The Growing Good of the World is Partly Dependent on Unhistoric Acts
Odin has new thoughts for you, and a new research article to share!
We're at the start of a new week, friends!
Today, I had the pleasure of being part of the release party for the San Jose State's Student Research Journal 26th issue. I've been working with the SRJ since last year as the editor-in-chief, and I couldn't be more proud of my team. They've done a phenomenal job, and, as the only student-led, double-blind peer-reviewed and open access journal dedicated to library and information science, that work is key to the field.
You can read my editorial, Innovation and Responsibility: Librarians in an Era of Generative AI, Inequality, and Information Overload here, and the link to the whole issue is right here. Our authors for this issue were fantastic, both throughout the publication process, and during the wonderful panel event that they attended this evening.
As some of you know, I enjoy the scholarly side of things. I got my taste for it during undergrad, but it was really my MFA at Stonecoast that instilled in me the skills to tackle academic work. Working with the likes of Theodora Goss, Tobias Buckell, and Robert V.S. Redick gave me such a boost for getting my own work into the world. Now, as EIC of the SRJ, I'm getting to do that for others. It's a great feeling.

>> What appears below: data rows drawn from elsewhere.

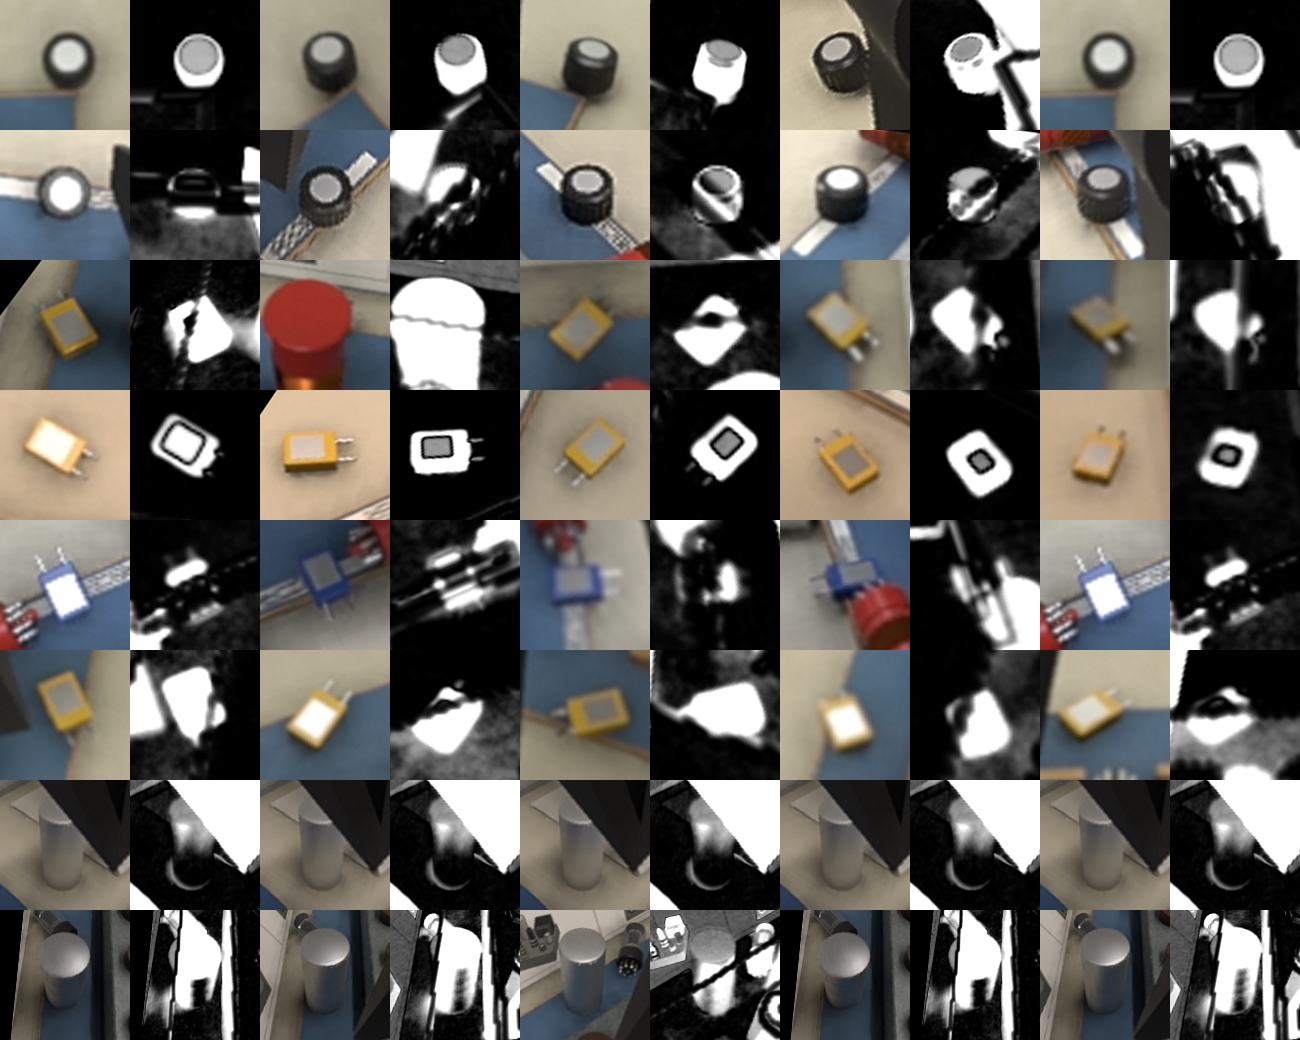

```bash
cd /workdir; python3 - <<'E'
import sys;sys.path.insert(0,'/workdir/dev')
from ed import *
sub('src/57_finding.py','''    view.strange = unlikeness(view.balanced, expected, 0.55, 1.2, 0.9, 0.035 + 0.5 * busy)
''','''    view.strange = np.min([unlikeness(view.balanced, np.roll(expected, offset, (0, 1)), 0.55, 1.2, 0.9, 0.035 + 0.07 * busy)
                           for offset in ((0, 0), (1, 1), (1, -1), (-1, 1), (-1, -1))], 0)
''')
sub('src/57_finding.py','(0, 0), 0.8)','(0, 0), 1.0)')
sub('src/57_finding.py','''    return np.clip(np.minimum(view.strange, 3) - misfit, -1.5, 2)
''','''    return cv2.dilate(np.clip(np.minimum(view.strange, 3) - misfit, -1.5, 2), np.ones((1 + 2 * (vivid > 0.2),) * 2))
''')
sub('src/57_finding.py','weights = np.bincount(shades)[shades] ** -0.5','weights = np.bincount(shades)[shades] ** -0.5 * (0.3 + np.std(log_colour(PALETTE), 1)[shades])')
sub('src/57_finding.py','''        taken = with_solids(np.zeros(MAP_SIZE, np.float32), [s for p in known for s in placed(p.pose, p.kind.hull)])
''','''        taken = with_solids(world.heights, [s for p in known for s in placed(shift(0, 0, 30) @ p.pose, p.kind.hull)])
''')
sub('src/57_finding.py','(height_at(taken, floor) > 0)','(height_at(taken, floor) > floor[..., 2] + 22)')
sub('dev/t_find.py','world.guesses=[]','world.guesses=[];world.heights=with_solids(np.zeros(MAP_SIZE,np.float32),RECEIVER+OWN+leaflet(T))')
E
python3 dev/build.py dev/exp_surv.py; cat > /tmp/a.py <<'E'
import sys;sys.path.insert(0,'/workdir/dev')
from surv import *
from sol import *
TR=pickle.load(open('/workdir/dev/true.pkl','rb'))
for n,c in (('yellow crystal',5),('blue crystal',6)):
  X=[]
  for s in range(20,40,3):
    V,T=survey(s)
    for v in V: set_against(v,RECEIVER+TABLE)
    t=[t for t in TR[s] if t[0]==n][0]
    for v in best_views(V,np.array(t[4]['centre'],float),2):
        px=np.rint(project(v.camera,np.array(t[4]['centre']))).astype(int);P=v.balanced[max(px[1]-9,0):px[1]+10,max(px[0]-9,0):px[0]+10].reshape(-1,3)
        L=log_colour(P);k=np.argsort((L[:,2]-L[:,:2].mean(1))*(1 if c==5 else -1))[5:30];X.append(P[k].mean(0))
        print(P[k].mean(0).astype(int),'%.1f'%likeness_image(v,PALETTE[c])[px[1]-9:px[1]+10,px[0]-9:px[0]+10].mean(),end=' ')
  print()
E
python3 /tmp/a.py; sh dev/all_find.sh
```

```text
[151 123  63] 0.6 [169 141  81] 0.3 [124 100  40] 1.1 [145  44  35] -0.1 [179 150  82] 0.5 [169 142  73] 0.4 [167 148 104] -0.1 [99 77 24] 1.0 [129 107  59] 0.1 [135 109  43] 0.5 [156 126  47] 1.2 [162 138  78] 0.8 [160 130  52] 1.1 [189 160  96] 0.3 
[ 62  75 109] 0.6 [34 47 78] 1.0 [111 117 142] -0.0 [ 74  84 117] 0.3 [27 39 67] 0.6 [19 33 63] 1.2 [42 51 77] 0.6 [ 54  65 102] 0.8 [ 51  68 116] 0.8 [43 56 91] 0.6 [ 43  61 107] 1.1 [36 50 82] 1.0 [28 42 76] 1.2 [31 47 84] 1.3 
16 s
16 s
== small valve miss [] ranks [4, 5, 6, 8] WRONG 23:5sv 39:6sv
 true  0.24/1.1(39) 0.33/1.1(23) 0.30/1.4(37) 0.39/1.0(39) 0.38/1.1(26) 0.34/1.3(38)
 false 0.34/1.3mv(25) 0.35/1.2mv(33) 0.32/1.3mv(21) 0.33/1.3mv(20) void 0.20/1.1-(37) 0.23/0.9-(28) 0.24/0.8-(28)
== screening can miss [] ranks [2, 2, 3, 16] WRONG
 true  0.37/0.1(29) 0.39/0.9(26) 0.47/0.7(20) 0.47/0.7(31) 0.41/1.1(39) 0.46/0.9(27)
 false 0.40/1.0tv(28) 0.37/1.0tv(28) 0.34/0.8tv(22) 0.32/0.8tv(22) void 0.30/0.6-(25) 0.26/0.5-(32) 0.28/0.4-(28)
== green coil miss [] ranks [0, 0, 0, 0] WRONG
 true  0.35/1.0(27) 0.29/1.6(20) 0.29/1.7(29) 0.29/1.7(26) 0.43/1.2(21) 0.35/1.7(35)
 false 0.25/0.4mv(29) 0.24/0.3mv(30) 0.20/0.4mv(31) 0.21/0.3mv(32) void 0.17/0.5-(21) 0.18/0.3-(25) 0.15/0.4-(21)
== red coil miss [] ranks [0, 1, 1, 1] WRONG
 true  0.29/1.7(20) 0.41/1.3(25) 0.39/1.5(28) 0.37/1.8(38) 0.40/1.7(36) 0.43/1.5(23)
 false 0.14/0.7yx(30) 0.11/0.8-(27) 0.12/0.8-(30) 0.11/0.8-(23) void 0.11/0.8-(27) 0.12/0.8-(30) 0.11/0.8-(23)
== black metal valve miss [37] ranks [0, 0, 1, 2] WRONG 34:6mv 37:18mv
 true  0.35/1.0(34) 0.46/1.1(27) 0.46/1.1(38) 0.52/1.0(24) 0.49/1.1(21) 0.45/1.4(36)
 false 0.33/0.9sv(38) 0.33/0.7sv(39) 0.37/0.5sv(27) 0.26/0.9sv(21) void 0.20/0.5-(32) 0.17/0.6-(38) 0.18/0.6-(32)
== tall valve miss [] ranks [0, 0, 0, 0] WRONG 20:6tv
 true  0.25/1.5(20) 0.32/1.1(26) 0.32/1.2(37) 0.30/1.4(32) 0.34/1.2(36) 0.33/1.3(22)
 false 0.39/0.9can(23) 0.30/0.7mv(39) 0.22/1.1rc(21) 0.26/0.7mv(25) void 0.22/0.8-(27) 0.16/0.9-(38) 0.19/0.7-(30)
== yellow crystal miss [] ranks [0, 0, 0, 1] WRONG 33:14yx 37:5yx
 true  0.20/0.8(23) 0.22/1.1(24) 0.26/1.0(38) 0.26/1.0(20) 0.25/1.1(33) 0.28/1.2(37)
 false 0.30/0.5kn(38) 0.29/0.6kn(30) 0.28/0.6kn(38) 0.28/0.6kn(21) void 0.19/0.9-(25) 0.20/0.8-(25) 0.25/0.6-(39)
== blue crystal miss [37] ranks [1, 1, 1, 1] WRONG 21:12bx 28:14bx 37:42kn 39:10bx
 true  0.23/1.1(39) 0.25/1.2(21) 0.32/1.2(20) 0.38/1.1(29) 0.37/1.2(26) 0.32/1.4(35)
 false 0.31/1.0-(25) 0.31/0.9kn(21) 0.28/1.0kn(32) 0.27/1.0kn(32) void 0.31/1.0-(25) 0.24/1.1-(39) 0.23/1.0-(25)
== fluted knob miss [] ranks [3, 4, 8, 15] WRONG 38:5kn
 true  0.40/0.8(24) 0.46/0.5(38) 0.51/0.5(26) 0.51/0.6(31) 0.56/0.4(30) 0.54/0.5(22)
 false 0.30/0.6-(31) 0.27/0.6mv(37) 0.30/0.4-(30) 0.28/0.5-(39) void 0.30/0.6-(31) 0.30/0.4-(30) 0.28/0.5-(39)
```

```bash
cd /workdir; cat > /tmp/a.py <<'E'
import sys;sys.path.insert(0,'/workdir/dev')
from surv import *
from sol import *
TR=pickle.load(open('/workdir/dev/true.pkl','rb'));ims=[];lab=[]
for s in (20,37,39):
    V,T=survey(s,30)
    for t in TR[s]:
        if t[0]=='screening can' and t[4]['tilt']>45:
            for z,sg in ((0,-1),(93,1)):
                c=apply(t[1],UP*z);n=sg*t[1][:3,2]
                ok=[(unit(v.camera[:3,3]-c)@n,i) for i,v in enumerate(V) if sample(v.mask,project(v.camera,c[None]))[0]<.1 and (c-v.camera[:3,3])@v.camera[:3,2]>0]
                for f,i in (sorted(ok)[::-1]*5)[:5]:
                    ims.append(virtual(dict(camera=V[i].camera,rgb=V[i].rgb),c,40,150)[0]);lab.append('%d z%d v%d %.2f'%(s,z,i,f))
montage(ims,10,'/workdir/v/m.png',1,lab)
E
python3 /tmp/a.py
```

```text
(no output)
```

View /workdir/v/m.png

Artistry: On the diffuse life
This week, work on my novel continued: I finished work on the 6th chapter, and have started on the 7th. At this point, while there's revision work to do on the first two thirds of the novel, what I'm especially excited for is getting to the space for the new ending I've worked out. My reverse-outline helped me see where the gaps in my story were, and that helped me understand how to restructure things. It was painstaking, but utterly worthwhile.
These days, when we see so much nonsense about "AI" floating around in the world, I'm reminded of something that Dr. Normal Mooradian wrote in his article for the SRJ issue that just got released. He makes the important point that "human beings value knowledge intrinsically and extrinsically while, by virtue of their nature, organizations value knowledge extrinsically only."
As a human being, I value he process of writing, the work of getting words on the page. I value the raw experience of unfolding myself through art, and of putting myself back together in unique combinations through the stories I create. Sure, I’d like to support myself as an artist, but I create art because it’s what being human is for.
I knew someone once who poo-poohed those artists who won't ever become "great," who are destined to always be performing in small-time venues. But I say, as long as they are experiencing the joy of their art, for the sake of the art alone, then what they are doing is worthwhile.
There is deep value in the ability an artist has to provide for themselves through their art as well: to make a living through their passion. But that seems to rarely be the end-all-be-all of an artist's career.
I think, as automation continues to roll forward, humanity has the opportunity to reflect on what matters. There might come a day when machines come along and take away all the accessible jobs: we're living in the age of science fiction realized, after all. But this future only bothers me if we still place our worth in the hands of our work. If we place the worth of our lives in the simple act of living well, of being the best person, the best artist, the best human we can be: then we're living well.
A dear friend shared this passage from the novel Middlemarch the other day that speaks to this so powerfully:
"Certainly those determining acts of her life were not ideally beautiful. They were the mixed result of young and noble impulse struggling amidst the conditions of an imperfect social state, in which great feelings will often take the aspect of error, and great faith the aspect of illusion. For there is no creature whose inward being is so strong that it is not greatly determined by what lies outside it. A new Theresa will hardly have the opportunity of reforming a conventual life, any more than a new Antigone will spend her heroic piety in daring all for the sake of a brother’s burial: the medium in which their ardent deeds took shape is forever gone. But we insignificant people with our daily words and acts are preparing the lives of many Dorotheas, some of which may present a far sadder sacrifice than that of the Dorothea whose story we know.
Her finely touched spirit had still its fine issues, though they were not widely visible. Her full nature, like that river of which Cyrus broke the strength, spent itself in channels which had no great name on the earth. But the effect of her being on those around her was incalculably diffusive: for the growing good of the world is partly dependent on unhistoric acts; and that things are not so ill with you and me as they might have been, is half owing to the number who lived faithfully a hidden life, and rest in unvisited tombs."
That, right there, is one of the most profound statements I have ever encountered. And it's a reminder to us: our lives are beautiful for their very existence. Their worth is not defined by salary, by externalities like fame. Our life has meaning through those "incalculably diffusive" effects we have upon others in this world.
Alright, so that's where I'll wrap up today's newsletter.
There's a lot more I could write.
Microsoft's had a huge data breach, Michigan has earmarked $55M for a basic income pilot program for moms in Flint, Republican governors in 15 states reject providing money for summer food programs for kids.
But instead of diving into any of that nonsense, I'll end with this picture from the Internet, because that is what the Internet is for.
Go easy, friends. And, if you can't go easy, go as easy as you can.